Tumgik
#pouted but carried on and gave eddue an evil look
corrodedcoughin · 1 year
Text
Hello, so @metal-dads and @kkpwnall made some truly excellent points of Christmas pun lover Eddie and I’m here to add some nonsense
I'm thinking as soon as it turns to the first of December the campaign turns to 'elf-fire' and all of the party has to create elf-sonas. The whole story is that they have to slay Satan, oops sorry, Santa (‘Did you hear that everyone? sleigh? oh, you did? well, I didn't hear any laughing, so I'll say it again and maybe this time you'll get it. oh, you don't find it funny Gareth? well look who has a life-threatening curse that means they are always at half hp, its Ga-wreath the christmas elf! Shut Up! if you appreciated my comedic genius, you wouldn't be in this mess’)
As the weeks go on he slowly adds and adds to his santa costume but none of the red tones match, the beard is just cotton balls glued to an old tshirt and he's doused his hair in talc to make it white that just ends up coating everything when Eddie starts getting into the game and shaking his head at each roll of the dice.
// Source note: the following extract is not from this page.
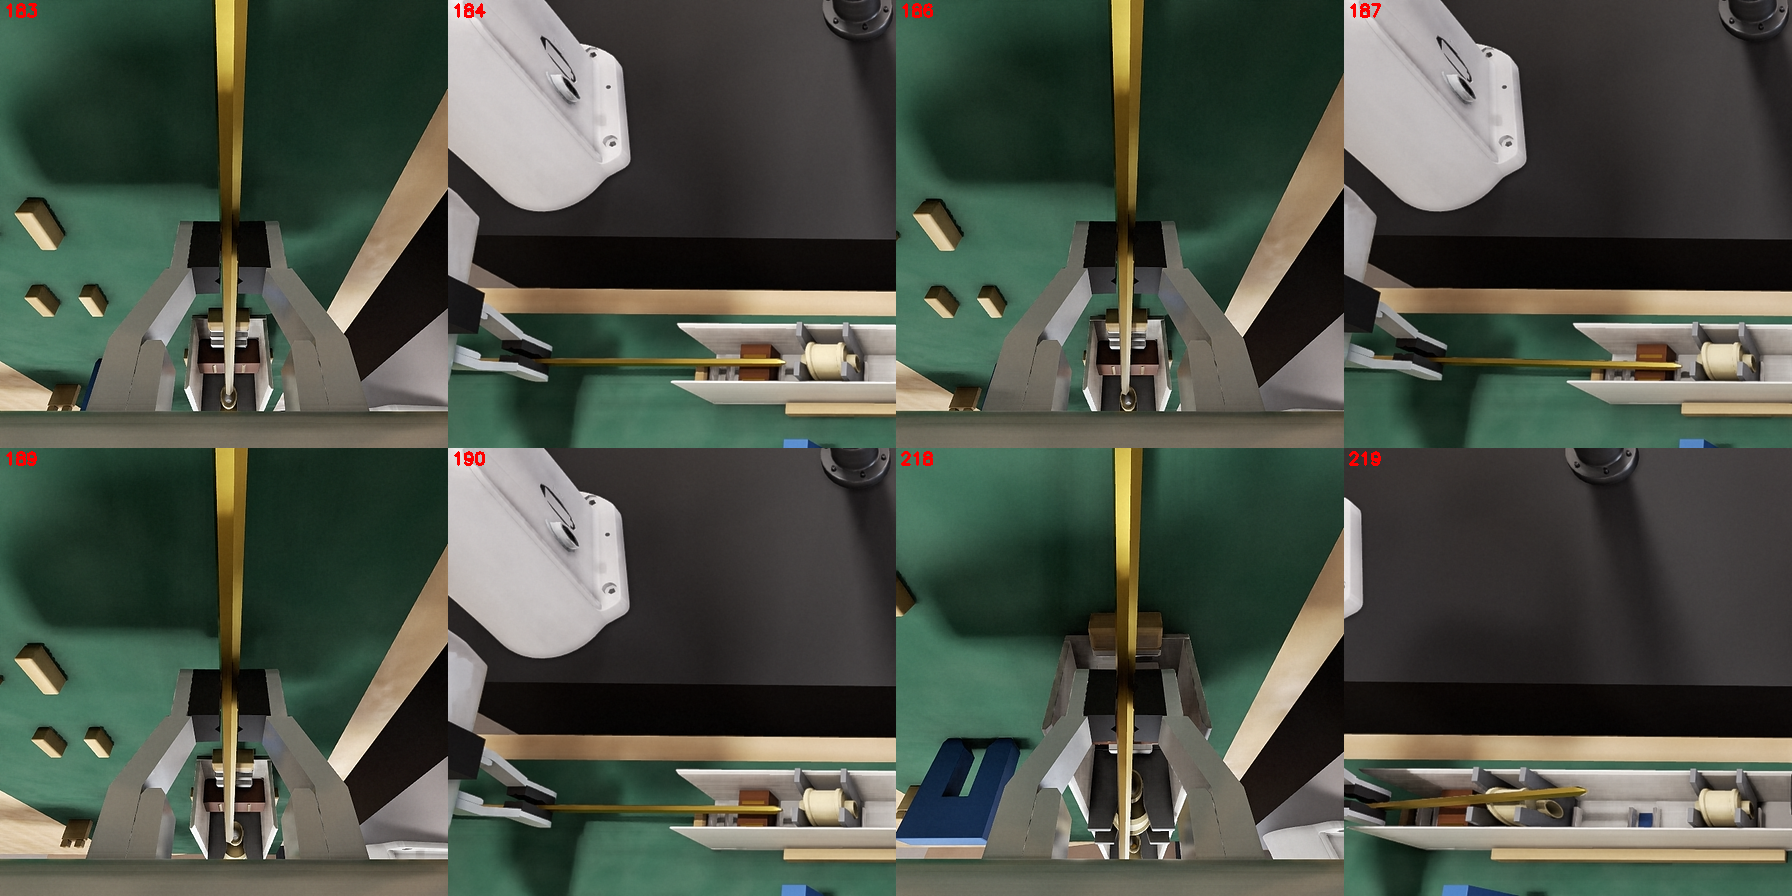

Each time Eddie makes an atrocious christmas pun, be it at the club or out in the wild, the party laugh too enthusiastically, knowing the vengeance he'll take out on them if he doesn't.
Then on the final night, Steve comes to pick the kids up but he's early and outside is freezing so he takes himself inside to sit in on the last part of the campaign. Eddie makes yet another terrible play on festive words and all of 'elf-fire' laugh too loud and too long. When they stop Steve just looks up and states quite plainly and unbothered
'dude, that was shit'
The party go silent, but then they realise, Steve doesn't have a character, he isn't at risk in this situation. They all cheer much to Steve's confusion and Eddie whips his head around, feeling brave in his dungeon master persona. Stares Steve down and mischeviously smiles 'hmm don't like my puns? maybe you should find a way to shut me up then'
and Steve? Steve didn't get his reputation for nothing, sure his heart is beating like a hummingbird, and he feels lightheaded and the thought off what Eddie is proposing but he doesn't let it show, not yet, not when he doesn't know if Eddie is serious
'oh no santa is mad at me, have I been bad?' with a roll of his eyes and smirk of his own.
Eddie turns immediately back to the party face as red as his Santa hat and ploughs back into the game, maybe not so focused as he had been before. The campaign is successful, absolutely annihilating Santa/satan as Eddie dramatically re-enacts the death (‘and to all a good fright ho..ho…ho…AND SCENE’)
If Steve hangs back after the kids file out and gets back to the car with a bashful smile and white powder suspiciously similar to the talc in Eddies hair on his face and clothes well, that's Dustin's mystery to solve. And he will, have no doubts about it.